Итак, после нехитрых умозаключений, ситуация представлялась мне следующим образом: я нахожусь один, ночью, с несколькими мелкими монетами в кармане, в совершенно незнакомом и несколько жутковатом районе, а мыслей, как отсюда выбираться, у меня пока нет. Внутренний голос получил прекрасную возможность позлорадствовать и не утруждал себя выбором выражений, комментирующих рассеянность и бестолковость основного «Я», так нелепо нажившего себе и этому самому голосу приключений.
На противоположной стороне улицы я заметил прохожего. Он вынырнул из проулка и широкими шагами направлялся в ту сторону, куда уехал пустой трамвай. Я окликнул его один раз, затем снова, — он продолжал идти, не останавливаясь, и вскоре исчез в сумерках дальних домов.
Стоять на остановке, зная, что после одиннадцати часов в нашем городе общественный транспорт прекращает курсировать, не имело смысла. За время моего здесь нахождения мимо не проехала ни одна машина, и надеяться, что она появится и даже остановится, чтобы меня довезти домой, было немного наивно. К тому же я совсем замерз, и нужно было двигаться, чтобы хоть как-то согреться. Потому я побрел в том направлении, в котором шел этот единственный замеченный мной прохожий. Может быть, удастся выйти на трассу, или же мне удастся кого-нибудь встретить и разузнать дорогу, найти, от кого позвонить — да что угодно. Стоявшие рядом дома с заколоченными окнами, напоминавшими пустые глазницы трупа, не подавали признаков жизни. Возможно, дальше по улице есть жилые дома.
Тем временем я заметил постепенное появление тумана, который с каждой минутой становился все объемней и гуще. Ветра не было, и, когда я начал идти, мне стало значительно теплее. Я шел вперед по краю дороги, путь освещали редкие работающие фонари, которые гудели и трещали так, что казалось, вот-вот они потухнут, или лампы разлетятся вдребезги и оставят меня в непроглядной темноте, смешанной с туманом вида дымовых клубов. Уже через десять минут пути я не видел ничего впереди меня дальше, чем на десять метров. Ничего, кроме стены из белого дыма и пробивающегося через ее толщу тусклого отблеска впереди светящего фонаря. Улица совершенно не меняла свой облик: все та же полоса домов, похожих друг на друга, как две капли воды. По моим подсчетам, я миновал уже около полусотни таких домов с каждой стороны. Каждый в два этажа, с маленьким круглым окошком под самой крышей. Крыши имели вид треугольника и были довольно высоки для таких небольших домов. Серый камень местами зарос мхом, покрылся черно-белыми пятнами, вызванными то ли сыростью, то ли чем-то еще. Некоторые из домов обладали немалыми трещинами, начинавшимися прямо с фундамента и расползавшимися несколькими трещинами поменьше по всему зданию.
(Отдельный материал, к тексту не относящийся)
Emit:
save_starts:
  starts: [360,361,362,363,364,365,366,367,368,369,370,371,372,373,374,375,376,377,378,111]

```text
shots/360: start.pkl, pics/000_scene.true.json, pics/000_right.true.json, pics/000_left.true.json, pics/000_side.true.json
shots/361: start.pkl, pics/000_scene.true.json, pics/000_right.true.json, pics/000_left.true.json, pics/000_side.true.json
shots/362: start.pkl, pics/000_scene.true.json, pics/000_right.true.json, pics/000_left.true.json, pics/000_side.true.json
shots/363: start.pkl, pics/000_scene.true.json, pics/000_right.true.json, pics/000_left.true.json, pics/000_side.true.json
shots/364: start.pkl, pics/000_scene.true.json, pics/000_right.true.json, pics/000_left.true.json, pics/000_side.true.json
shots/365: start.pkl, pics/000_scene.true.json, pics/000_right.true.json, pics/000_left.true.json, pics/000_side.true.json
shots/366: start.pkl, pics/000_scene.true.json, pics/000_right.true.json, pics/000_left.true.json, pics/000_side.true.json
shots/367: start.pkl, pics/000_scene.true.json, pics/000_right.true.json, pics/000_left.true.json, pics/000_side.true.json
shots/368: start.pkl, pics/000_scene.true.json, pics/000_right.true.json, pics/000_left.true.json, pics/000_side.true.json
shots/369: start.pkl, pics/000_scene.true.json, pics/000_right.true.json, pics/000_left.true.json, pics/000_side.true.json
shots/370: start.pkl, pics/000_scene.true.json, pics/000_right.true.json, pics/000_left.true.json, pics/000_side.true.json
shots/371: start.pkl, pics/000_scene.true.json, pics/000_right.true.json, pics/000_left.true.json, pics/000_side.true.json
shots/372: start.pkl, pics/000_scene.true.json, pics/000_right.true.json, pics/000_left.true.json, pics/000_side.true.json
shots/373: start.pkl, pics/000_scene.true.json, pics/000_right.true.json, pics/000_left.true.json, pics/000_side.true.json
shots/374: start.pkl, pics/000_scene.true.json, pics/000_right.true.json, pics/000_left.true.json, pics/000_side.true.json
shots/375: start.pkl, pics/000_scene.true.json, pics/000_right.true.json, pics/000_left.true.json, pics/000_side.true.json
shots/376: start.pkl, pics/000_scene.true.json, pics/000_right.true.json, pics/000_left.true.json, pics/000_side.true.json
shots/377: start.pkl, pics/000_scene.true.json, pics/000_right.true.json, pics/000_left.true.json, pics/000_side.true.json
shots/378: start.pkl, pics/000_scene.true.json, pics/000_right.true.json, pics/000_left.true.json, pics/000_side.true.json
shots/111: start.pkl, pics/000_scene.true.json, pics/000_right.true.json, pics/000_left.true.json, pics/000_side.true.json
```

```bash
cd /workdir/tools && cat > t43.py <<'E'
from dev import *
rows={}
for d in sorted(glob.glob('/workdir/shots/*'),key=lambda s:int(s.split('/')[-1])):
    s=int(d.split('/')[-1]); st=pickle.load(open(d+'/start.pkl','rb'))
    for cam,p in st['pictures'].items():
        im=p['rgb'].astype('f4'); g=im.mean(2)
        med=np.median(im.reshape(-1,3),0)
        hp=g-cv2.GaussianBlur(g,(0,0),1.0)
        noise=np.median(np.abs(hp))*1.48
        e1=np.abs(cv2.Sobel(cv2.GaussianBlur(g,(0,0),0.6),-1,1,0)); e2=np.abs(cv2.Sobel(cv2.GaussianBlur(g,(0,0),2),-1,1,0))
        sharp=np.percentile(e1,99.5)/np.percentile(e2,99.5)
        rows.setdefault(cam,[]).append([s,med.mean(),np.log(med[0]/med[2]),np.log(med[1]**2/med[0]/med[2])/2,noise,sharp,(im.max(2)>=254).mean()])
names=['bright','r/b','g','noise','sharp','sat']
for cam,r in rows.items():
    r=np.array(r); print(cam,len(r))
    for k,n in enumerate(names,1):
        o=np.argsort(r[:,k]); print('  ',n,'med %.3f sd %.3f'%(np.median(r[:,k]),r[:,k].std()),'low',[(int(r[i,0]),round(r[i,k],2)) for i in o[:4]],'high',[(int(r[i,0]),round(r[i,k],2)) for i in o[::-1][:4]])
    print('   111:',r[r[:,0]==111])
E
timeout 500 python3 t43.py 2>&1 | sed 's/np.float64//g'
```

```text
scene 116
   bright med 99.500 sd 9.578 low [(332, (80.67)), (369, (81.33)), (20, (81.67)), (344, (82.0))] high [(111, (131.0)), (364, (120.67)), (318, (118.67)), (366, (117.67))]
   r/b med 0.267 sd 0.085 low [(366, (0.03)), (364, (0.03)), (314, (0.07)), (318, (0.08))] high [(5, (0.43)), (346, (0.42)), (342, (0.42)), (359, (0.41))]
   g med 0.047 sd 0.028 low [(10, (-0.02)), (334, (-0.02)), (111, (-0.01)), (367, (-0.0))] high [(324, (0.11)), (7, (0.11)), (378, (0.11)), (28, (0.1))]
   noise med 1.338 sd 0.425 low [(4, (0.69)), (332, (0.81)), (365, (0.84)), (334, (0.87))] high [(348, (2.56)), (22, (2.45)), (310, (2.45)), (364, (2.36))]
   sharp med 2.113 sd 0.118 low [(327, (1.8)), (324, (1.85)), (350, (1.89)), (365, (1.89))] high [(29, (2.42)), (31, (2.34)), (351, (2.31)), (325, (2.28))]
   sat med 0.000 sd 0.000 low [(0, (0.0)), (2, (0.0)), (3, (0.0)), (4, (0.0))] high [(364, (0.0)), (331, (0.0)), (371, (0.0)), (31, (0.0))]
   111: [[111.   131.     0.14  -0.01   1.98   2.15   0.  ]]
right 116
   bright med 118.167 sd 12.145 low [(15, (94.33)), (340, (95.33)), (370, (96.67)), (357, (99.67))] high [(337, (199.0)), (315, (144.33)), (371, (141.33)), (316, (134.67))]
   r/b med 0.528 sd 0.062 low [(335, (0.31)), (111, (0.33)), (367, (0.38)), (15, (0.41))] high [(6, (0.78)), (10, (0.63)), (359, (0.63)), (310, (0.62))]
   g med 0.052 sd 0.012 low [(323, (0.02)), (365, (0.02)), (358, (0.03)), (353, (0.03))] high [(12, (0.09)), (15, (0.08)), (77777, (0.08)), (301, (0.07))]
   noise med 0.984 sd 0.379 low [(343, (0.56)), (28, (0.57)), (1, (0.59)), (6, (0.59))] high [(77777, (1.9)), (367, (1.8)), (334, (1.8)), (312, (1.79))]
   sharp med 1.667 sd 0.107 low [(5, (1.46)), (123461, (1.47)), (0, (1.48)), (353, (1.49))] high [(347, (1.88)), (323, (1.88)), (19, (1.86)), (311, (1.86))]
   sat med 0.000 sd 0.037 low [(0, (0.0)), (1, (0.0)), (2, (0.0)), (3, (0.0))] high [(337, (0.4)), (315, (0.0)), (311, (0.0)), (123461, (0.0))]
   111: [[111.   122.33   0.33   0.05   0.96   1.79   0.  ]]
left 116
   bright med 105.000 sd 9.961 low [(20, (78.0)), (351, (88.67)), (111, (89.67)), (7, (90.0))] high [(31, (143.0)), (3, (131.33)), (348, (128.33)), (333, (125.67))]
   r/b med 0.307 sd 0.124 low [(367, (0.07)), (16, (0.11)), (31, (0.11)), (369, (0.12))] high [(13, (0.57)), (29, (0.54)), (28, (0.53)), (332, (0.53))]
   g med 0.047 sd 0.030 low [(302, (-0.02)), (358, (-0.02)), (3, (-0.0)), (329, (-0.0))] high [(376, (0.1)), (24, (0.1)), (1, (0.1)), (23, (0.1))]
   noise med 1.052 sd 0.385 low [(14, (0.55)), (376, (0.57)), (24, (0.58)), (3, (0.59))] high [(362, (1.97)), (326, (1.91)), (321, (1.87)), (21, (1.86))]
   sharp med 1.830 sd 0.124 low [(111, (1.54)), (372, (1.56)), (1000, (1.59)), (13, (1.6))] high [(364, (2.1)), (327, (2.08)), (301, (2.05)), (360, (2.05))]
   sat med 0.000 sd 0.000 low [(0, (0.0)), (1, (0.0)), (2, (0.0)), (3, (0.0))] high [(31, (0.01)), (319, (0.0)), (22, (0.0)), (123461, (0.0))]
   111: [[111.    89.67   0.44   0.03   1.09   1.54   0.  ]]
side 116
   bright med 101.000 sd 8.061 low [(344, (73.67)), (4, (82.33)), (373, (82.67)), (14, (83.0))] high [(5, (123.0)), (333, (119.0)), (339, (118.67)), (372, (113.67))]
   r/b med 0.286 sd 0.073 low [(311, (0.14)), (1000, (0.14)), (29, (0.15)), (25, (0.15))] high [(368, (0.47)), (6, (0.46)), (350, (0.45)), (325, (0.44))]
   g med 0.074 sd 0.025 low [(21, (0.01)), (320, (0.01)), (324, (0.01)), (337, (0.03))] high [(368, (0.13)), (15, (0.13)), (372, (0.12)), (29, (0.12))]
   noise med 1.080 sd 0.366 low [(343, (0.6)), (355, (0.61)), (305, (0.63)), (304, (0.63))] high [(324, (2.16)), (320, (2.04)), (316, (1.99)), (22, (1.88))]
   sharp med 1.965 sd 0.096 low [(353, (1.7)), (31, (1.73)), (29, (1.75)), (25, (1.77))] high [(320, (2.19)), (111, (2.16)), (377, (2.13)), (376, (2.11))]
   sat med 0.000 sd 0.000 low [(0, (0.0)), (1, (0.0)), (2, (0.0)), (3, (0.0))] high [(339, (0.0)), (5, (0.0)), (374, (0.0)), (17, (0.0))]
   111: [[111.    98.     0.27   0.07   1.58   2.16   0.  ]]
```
Не знаю, почему, но с первых минут появления в этом месте меня посетило чувство узнавания, будто я уже бывал здесь, когда-то давно. И с каждой минутой, проведенной тут, это ощущение только усиливалось. Возможно, это связано с тем, что обстановка вокруг и мое блуждание в темноте и тумане напоминают смутный ночной кошмар, какие в том или ином образе видел каждый человек, я не исключение.
На одном из фонарных столбов я заметил наклеенную выцветшую пожелтевшую листовку. Текст гласил о розыске пропавшего человека — пропал молодой человек моего возраста, к тому же имя его было, как у меня. Он вышел из дома и не вернулся. Одет был в черные кожаные ботинки, темно-синие брюки, коричневое пальто с серым вязаным шарфом. За любую информацию о его местонахождении обещалось денежное вознаграждение. Объявление это, кажется, висело здесь не первый год, и фотография пропавшего оказалась размытой. Что с ним случилось? Давно ли это произошло? Нашелся ли он в итоге живой или, может быть, мертвый? Этот промелькнувший крик о помощи в виде листовки из прошлого и сочувствие судьбе человека сделали мое и без того безрадостное состояние еще более мрачным.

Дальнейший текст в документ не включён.